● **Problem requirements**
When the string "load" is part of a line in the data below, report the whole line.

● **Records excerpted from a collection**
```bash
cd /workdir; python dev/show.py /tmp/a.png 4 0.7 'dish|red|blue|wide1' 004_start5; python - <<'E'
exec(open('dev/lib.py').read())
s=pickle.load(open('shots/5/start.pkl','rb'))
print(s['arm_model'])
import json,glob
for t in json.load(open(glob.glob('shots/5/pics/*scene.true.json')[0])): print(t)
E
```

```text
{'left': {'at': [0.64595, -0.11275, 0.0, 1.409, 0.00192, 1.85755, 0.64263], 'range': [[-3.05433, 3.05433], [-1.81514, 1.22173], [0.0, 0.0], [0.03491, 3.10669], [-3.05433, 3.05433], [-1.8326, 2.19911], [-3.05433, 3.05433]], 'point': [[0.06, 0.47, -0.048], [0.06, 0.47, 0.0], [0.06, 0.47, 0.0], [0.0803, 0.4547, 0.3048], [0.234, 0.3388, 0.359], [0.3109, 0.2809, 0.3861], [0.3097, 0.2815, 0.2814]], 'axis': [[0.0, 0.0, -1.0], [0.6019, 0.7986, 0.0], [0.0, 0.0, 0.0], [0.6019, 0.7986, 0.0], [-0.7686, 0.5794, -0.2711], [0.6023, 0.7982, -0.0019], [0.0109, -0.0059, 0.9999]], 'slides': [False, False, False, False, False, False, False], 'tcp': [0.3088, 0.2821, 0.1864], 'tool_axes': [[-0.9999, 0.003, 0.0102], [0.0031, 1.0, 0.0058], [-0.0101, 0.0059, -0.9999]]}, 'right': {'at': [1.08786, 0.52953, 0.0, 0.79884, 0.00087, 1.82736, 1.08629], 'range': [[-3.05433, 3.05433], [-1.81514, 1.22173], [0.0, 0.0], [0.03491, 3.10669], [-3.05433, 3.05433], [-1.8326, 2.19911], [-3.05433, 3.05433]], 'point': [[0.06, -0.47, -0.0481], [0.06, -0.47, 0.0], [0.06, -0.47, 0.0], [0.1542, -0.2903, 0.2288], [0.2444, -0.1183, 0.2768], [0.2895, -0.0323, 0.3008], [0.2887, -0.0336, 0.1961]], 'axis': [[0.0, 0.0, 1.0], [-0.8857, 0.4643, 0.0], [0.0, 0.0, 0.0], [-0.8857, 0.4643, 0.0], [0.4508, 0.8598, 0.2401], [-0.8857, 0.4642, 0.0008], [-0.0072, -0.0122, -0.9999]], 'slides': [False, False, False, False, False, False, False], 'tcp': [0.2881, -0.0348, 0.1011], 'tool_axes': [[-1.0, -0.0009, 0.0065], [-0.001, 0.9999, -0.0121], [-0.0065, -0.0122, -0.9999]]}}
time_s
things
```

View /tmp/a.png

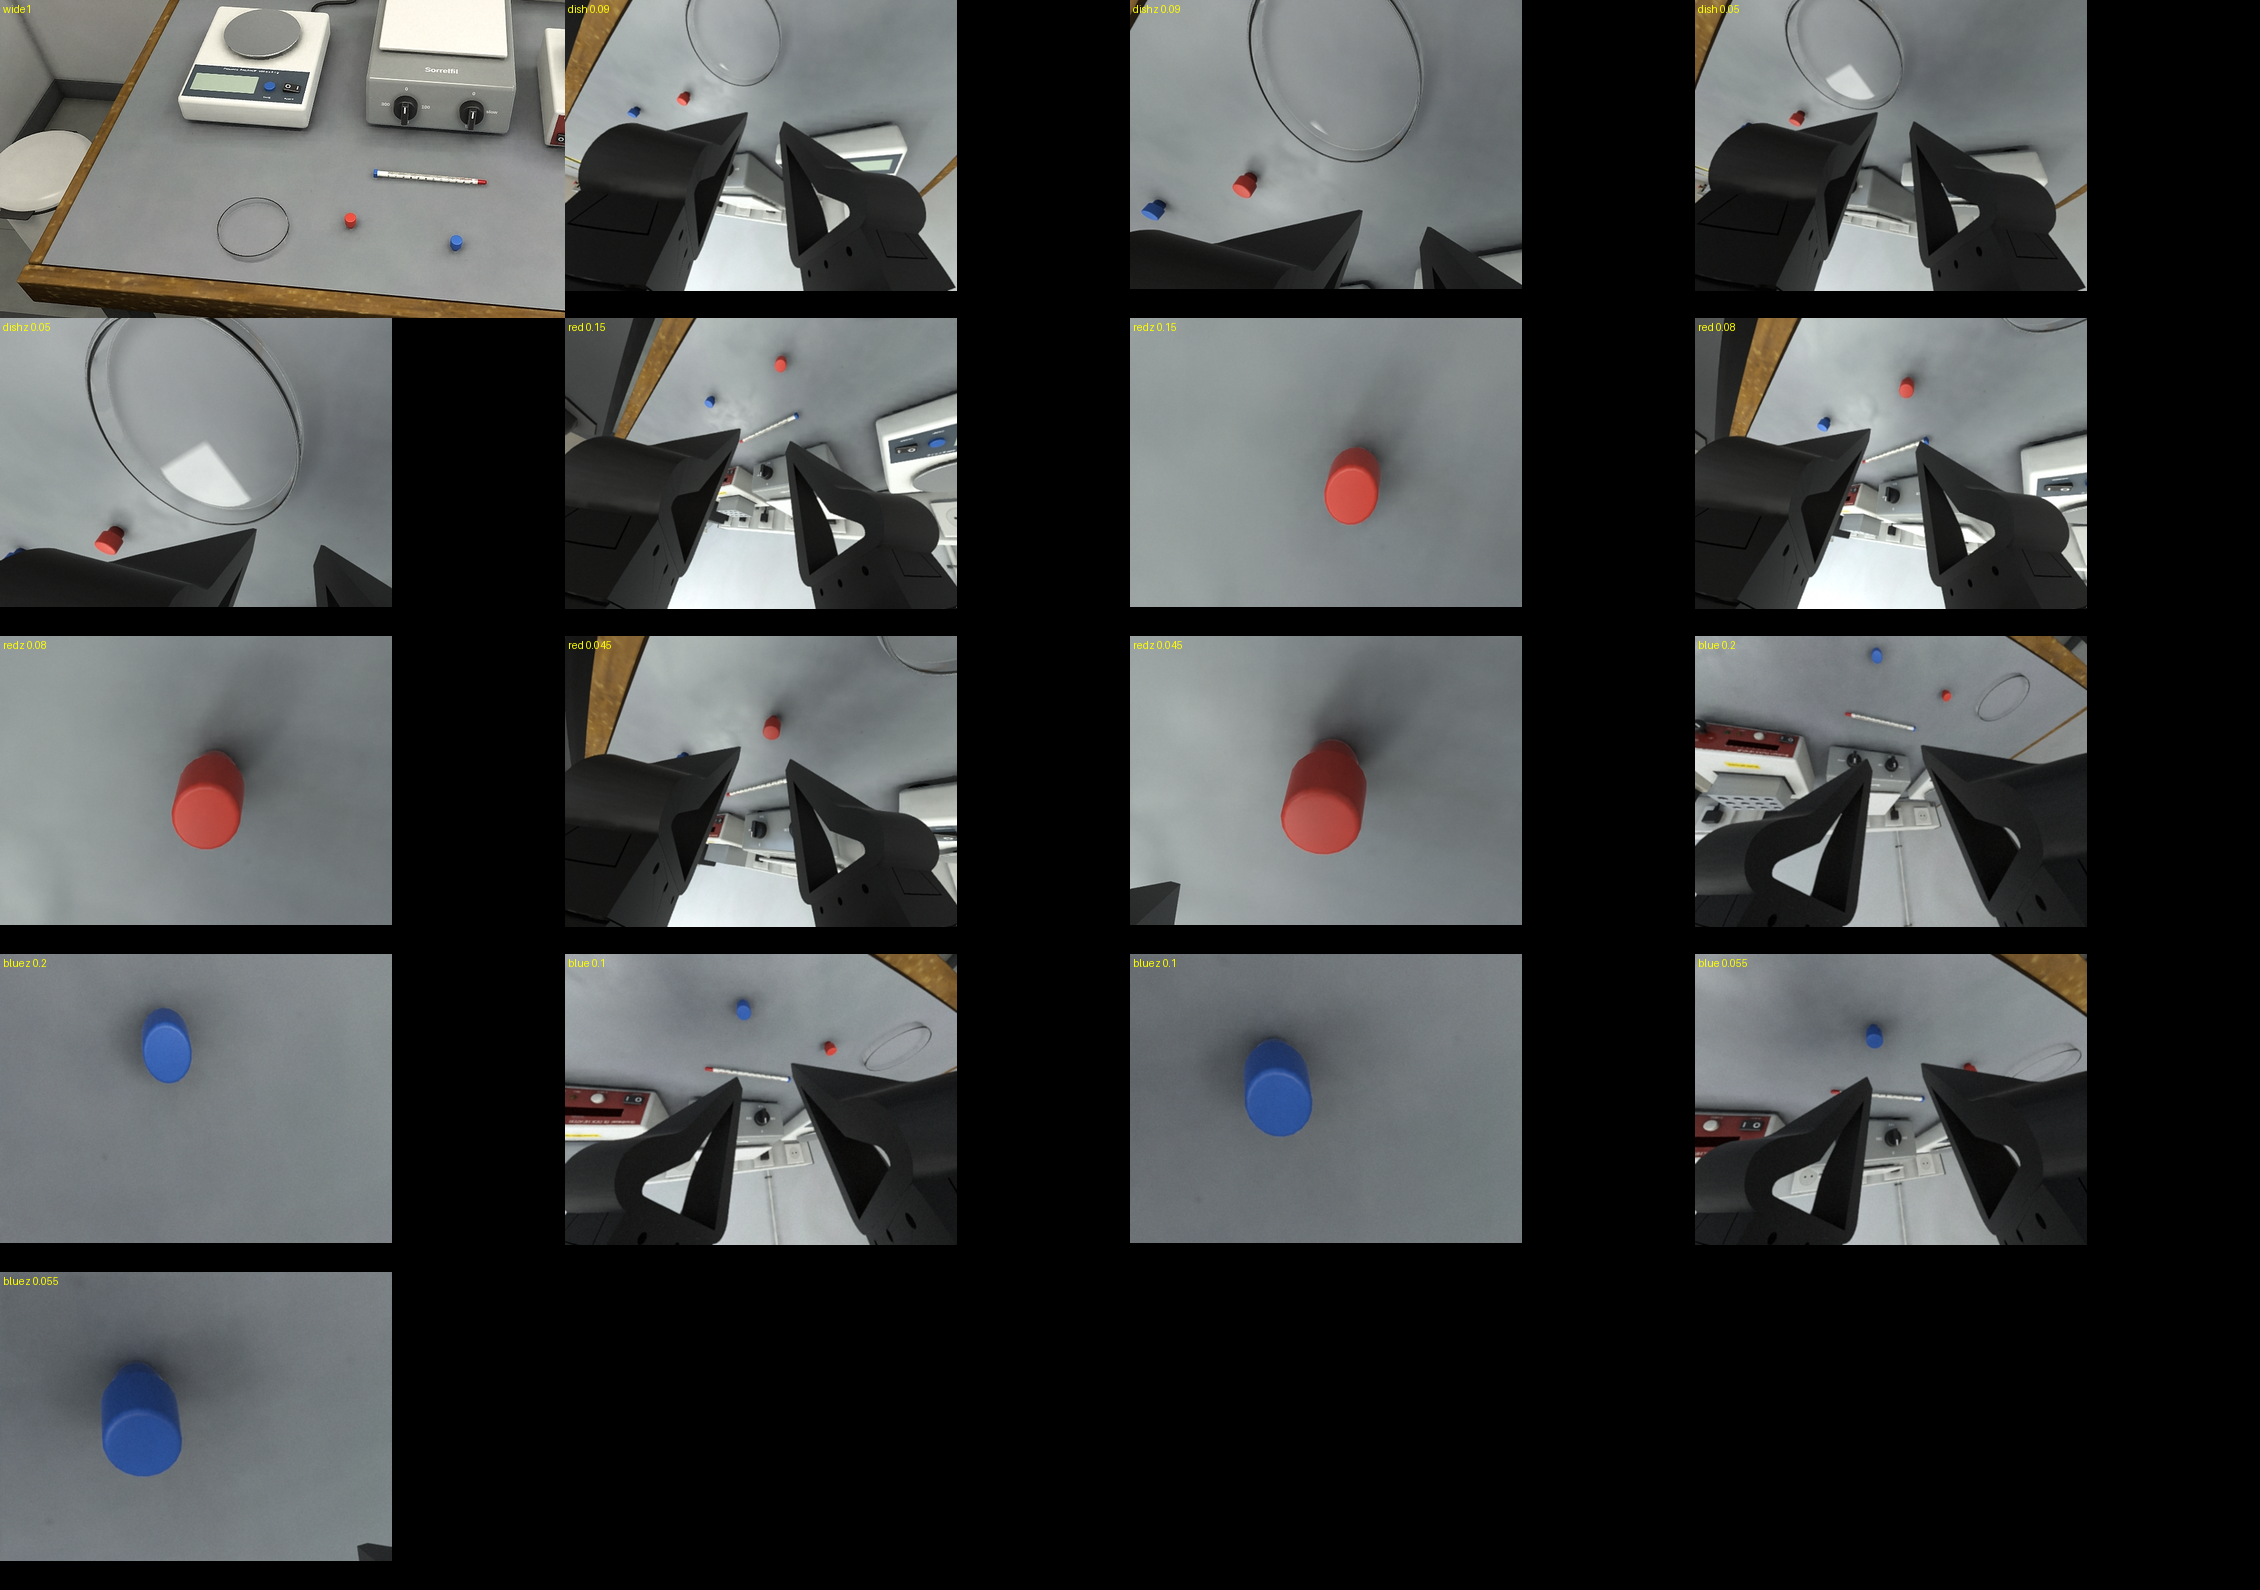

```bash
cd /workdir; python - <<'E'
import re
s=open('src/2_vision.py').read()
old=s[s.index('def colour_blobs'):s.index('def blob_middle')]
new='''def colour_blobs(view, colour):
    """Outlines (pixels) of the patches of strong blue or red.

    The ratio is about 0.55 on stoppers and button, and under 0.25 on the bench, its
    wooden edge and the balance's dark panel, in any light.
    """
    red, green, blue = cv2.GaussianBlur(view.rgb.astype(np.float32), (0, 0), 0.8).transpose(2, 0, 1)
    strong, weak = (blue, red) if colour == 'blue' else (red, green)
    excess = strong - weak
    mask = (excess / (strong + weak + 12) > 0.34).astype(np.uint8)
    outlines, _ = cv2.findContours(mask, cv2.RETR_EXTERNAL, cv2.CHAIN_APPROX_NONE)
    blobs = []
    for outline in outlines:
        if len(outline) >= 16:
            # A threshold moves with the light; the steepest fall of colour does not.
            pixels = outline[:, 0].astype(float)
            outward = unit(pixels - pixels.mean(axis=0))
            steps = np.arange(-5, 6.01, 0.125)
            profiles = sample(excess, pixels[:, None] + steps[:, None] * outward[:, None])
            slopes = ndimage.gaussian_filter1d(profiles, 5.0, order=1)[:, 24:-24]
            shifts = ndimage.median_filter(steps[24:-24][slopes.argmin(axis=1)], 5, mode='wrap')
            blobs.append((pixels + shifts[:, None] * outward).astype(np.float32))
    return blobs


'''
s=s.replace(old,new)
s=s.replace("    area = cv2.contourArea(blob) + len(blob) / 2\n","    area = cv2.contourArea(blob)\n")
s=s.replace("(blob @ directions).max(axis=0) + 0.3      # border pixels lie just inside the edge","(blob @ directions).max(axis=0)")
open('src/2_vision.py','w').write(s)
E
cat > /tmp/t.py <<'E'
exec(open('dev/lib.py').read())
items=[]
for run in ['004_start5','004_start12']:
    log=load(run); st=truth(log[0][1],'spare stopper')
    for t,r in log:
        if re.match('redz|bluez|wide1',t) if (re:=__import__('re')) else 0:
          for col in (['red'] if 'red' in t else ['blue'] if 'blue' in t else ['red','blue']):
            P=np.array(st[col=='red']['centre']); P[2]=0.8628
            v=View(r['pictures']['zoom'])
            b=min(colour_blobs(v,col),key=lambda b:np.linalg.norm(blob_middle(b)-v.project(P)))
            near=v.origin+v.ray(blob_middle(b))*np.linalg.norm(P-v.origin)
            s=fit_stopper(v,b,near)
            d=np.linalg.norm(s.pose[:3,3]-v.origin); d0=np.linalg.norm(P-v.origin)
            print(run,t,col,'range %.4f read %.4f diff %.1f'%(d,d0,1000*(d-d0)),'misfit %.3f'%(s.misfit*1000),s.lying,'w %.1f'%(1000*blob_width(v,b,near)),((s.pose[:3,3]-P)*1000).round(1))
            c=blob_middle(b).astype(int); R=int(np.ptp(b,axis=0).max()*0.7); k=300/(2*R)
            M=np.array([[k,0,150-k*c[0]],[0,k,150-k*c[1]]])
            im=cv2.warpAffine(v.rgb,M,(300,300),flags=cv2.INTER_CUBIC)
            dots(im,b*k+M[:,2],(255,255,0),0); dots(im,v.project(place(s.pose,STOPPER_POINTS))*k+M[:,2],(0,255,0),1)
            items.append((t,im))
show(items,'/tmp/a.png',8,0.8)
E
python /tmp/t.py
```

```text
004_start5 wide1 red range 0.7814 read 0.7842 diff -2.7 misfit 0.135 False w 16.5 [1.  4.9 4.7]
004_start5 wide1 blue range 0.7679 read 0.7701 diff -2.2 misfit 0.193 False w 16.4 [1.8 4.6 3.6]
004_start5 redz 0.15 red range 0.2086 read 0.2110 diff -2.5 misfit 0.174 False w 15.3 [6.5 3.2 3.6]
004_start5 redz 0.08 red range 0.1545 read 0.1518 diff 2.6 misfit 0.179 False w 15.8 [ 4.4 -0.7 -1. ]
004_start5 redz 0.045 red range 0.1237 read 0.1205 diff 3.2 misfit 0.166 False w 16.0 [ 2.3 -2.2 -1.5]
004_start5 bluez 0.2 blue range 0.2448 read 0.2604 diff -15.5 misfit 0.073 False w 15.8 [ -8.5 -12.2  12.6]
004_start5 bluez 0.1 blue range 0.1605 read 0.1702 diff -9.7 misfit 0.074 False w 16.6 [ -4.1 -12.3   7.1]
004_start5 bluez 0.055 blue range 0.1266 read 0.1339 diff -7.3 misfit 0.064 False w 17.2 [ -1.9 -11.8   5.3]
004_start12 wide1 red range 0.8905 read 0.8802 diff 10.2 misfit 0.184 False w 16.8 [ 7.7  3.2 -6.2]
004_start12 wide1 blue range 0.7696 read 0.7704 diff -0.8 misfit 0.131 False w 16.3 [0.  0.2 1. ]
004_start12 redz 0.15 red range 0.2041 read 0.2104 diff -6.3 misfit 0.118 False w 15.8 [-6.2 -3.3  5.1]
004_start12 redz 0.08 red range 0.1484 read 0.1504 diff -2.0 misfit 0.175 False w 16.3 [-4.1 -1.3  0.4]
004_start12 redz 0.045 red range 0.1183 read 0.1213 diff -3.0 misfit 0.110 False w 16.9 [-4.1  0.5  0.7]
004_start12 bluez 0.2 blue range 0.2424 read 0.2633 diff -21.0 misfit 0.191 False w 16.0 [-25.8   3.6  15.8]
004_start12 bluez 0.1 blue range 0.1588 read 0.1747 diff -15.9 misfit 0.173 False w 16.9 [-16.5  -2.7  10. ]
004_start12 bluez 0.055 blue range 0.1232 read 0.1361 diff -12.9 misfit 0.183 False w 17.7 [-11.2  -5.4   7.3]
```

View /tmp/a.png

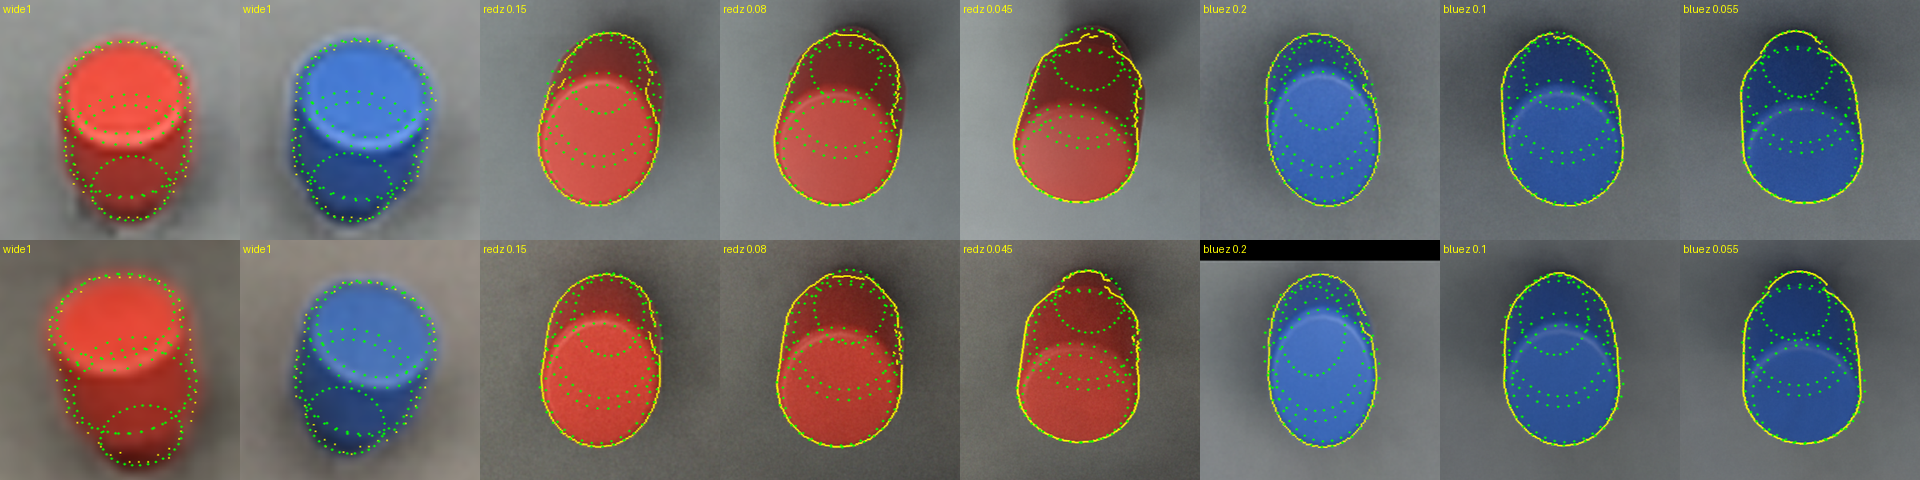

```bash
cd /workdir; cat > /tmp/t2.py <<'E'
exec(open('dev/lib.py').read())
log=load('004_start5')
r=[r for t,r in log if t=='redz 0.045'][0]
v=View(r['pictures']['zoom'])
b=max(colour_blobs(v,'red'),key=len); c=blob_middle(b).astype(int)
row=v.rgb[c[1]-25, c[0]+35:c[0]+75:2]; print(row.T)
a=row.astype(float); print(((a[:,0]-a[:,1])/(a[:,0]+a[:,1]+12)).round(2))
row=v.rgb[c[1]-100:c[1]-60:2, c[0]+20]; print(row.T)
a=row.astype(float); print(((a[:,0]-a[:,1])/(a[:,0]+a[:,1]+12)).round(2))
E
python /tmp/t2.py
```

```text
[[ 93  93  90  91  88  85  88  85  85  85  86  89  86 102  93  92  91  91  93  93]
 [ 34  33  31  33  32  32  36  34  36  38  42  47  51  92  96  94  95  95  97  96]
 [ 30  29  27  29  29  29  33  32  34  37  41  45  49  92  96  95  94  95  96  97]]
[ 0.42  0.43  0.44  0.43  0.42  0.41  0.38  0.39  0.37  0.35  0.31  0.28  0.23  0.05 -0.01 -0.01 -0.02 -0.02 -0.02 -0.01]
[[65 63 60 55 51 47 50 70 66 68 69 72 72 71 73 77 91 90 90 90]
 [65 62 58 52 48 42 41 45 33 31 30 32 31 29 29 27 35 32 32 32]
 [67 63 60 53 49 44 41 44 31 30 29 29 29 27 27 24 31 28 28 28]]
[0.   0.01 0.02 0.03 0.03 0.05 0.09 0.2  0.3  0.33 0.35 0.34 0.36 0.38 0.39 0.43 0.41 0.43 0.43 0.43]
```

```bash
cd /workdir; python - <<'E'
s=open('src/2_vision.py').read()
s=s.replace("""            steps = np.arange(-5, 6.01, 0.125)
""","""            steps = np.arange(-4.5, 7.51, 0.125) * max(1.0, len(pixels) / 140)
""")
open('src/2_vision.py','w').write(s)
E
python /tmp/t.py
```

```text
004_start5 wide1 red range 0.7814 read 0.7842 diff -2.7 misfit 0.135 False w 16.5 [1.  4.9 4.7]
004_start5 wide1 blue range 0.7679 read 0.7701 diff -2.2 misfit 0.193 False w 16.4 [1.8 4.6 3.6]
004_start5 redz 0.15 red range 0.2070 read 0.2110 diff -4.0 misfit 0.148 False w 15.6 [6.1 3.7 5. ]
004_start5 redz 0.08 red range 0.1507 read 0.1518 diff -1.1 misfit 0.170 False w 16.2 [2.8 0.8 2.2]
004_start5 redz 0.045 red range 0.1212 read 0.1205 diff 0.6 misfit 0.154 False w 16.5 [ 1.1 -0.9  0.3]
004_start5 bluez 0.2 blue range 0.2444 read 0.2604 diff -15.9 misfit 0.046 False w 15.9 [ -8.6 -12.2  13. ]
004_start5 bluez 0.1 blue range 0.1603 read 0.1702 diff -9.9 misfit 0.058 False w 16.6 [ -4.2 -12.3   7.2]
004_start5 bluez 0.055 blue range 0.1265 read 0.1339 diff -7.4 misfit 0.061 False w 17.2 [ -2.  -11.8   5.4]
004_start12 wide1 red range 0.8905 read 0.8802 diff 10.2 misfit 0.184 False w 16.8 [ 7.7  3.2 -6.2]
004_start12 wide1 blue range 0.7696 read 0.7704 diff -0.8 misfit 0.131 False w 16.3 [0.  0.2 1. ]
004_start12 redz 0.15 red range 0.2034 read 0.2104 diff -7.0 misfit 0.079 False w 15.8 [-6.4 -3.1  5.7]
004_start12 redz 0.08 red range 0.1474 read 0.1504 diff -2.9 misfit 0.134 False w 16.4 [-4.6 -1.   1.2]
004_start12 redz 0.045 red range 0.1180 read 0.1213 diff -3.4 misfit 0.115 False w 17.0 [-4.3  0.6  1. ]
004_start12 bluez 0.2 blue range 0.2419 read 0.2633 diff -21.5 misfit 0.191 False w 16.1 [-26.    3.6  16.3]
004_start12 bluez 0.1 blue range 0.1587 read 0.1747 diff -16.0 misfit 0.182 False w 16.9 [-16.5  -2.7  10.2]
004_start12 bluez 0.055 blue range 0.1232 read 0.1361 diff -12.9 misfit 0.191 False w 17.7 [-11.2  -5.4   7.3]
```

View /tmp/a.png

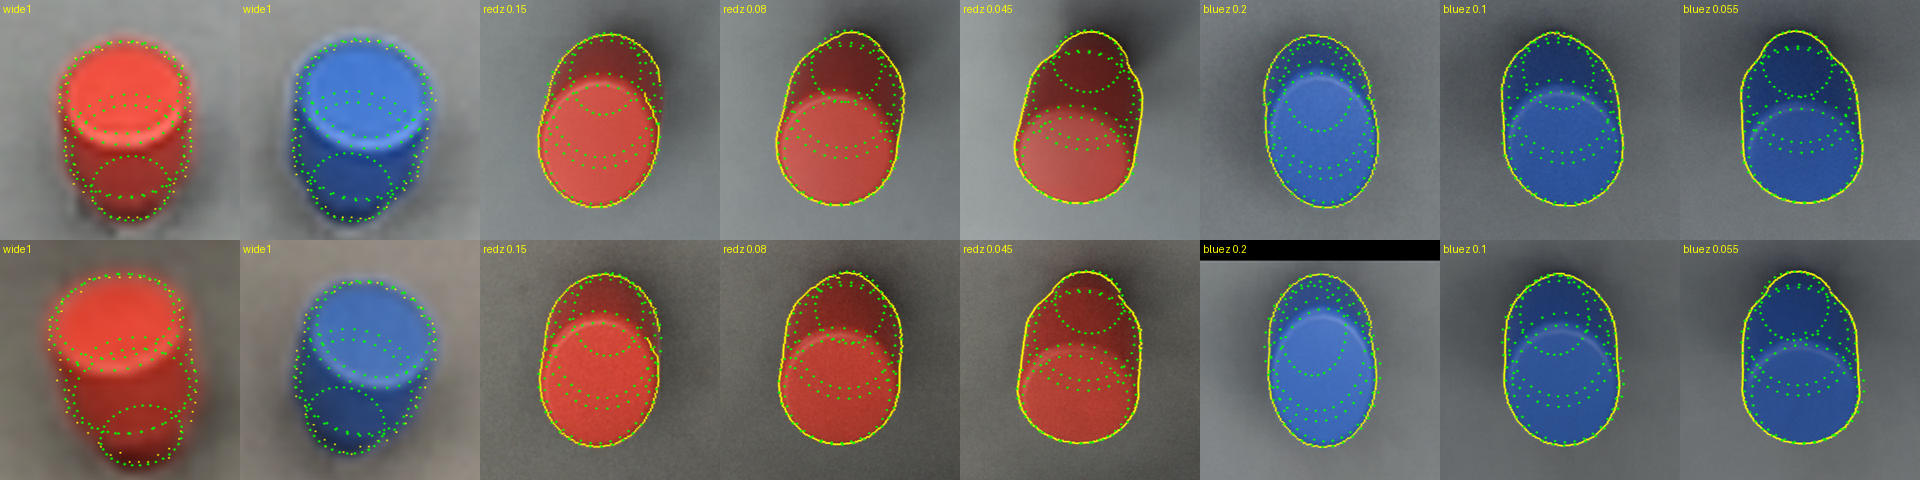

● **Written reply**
s=pickle.load(open('shots/5/start.pkl','rb'))
for t in json.load(open(glob.glob('shots/5/pics/*scene.true.json')[0])): print(t)
    log=load(run); st=truth(log[0][1],'spare stopper')
log=load('004_start5')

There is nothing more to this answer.